A CPT, responsável pela iniciativa, junto às demais organizações, pede que a CIDH questione o Brasil sobre a situação atual da vítima. As entidades perguntam se a mulher recebeu atendimento adequado e educação formal no pós-resgate e se o retorno dela à casa do desembargador ocorreu após sentença judicial definitiva. Outro questionamento levantado é sobre o afastamento do auditor do trabalho que denunciou o caso, Humberto Monteiro Camasmie. Ele é investigado por crime de violação de sigilo funcional por ter concedido uma entrevista ao Fantástico sobre o ocorrido. A carta também pede que o governo liste quais medidas tomou em relação ao caso da mulher resgatada e a casos de trabalho escravo.
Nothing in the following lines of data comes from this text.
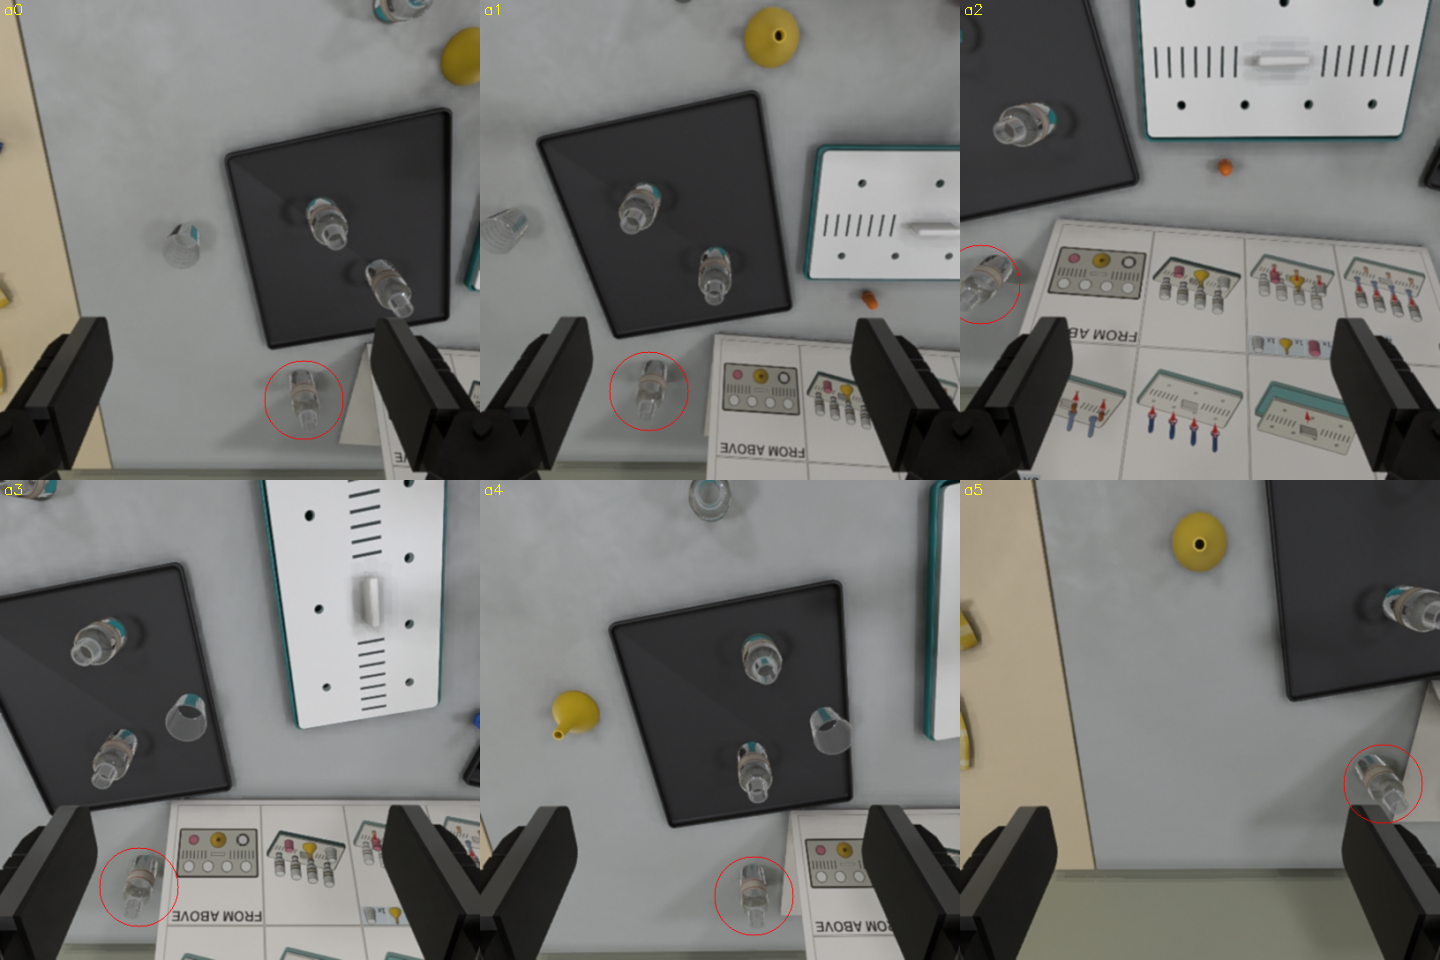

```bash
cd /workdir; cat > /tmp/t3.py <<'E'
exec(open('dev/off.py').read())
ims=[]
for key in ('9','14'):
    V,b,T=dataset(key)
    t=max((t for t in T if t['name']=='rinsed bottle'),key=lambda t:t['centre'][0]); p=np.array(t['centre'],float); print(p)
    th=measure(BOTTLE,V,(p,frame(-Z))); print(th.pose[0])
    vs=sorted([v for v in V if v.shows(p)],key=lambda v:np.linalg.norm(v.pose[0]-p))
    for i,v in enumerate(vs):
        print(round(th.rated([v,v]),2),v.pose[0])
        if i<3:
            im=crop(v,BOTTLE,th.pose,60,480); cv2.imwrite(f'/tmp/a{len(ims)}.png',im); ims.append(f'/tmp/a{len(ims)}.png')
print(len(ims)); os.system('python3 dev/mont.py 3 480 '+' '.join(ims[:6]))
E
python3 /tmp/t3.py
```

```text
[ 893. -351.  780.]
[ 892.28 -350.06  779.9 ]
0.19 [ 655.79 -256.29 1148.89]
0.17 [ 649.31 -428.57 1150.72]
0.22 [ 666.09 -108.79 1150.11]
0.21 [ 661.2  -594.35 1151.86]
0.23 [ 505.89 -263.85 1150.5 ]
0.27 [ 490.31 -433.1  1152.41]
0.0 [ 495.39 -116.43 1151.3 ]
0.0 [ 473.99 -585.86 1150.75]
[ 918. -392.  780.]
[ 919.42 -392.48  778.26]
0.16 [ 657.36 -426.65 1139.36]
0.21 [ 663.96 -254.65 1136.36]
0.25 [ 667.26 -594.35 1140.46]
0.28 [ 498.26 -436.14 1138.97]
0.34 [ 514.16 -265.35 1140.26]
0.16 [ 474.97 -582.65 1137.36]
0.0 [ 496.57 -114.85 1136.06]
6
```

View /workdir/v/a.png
Também assinam a comunicação: Confederação Nacional dos Trabalhadores Assalariados e Assalariadas Rurais (Contar), Federação Nacional das Trabalhadoras Domésticas (Fenatrad), Instituto Trabalho Digno (ITD), Sindicato dos Auditores Fiscais do Trabalho (Sinait), Associação Nacional dos Auditores Fiscais do Trabalho (Anafitra) e Associação Nacional dos Procuradores da República (ANPR).
Relembre o caso da mulher mantida sob escravidão em Florianópolis
A mulher foi resgatada pela Polícia Federal (PF) em junho deste ano. As investigações apontaram que ela vivia em condições análogas à escravidão há 40 anos. A vítima é surda e muda, e nunca recebeu salário, assistência médica ou instrução formal. O Ministério Público do Trabalho (MPT) ouviu diversas testemunhas que lembraram situações de "trabalho forçado, jornadas exaustivas e condições degradantes".
Desembargador Jorge Luiz de Borba é acusado de manter uma mulher em condições análogas à escravidão e sua casa por 37 anos. Foto Assessoria de Imprensa - TJSC
De acordo com 11 depoimentos obtidos pelo Estadão, a mulher resgatada sofria com puxões de cabelo e beliscões, usava roupas "nojentas" e antigas, dormia em um "quarto mofado" fora da casa da família e não podia comer da mesma comida dos patrões. Uma das ex-funcionárias relatou que em uma ocasião a empregada apresentou uma poça de sangue e pus no ouvido.
No início de setembro, a mulher voltou à casa de onde tinha sido resgatada. O reencontro com a família do desembargador catarinense foi autorizado pelo ministro do Supremo Tribunal Federal (STF) André Mendonça. Ele manteve a posição do Superior Tribunal de Justiça (STJ) de que não havia indícios suficientes de crime porque a empregada vivia "como se fosse membro da família". A Defensoria Pública vai recorrer ao STF da decisão.
O MPT afirmou que o reencontro foi um "circo estapafúrdio". Borba e a mulher dele teriam debochado da equipe de atendimento que acolheu a mulher resgatada e desrespeitado a decisão que autorizou o encontro. Eles levaram consigo dez advogados, uma escrevente cartorária, vários membros da família e empregados.
Jorge Luiz de Borba é desembargador do Tribunal de Justiça de Santa Catarina (TJ-SC) há 15 anos e foi advogado por quase 30. Ele presidiu a Ordem dos Advogados do Brasil (OAB) em Blumenau. Borba recebe salário de R$ 37,5 mil por mês e, de janeiro de 2022 a junho de 2023, recebeu R$ 271 mil em benefícios da magistratura, os chamados penduricalhos.
O magistrado nega a acusação de trabalho escravo; diz que acolheu a vítima em sua casa como um "ato de amor". Ele afirmou ainda que vai fazer um pedido de filiação da mulher para reconhecer a relação familiar.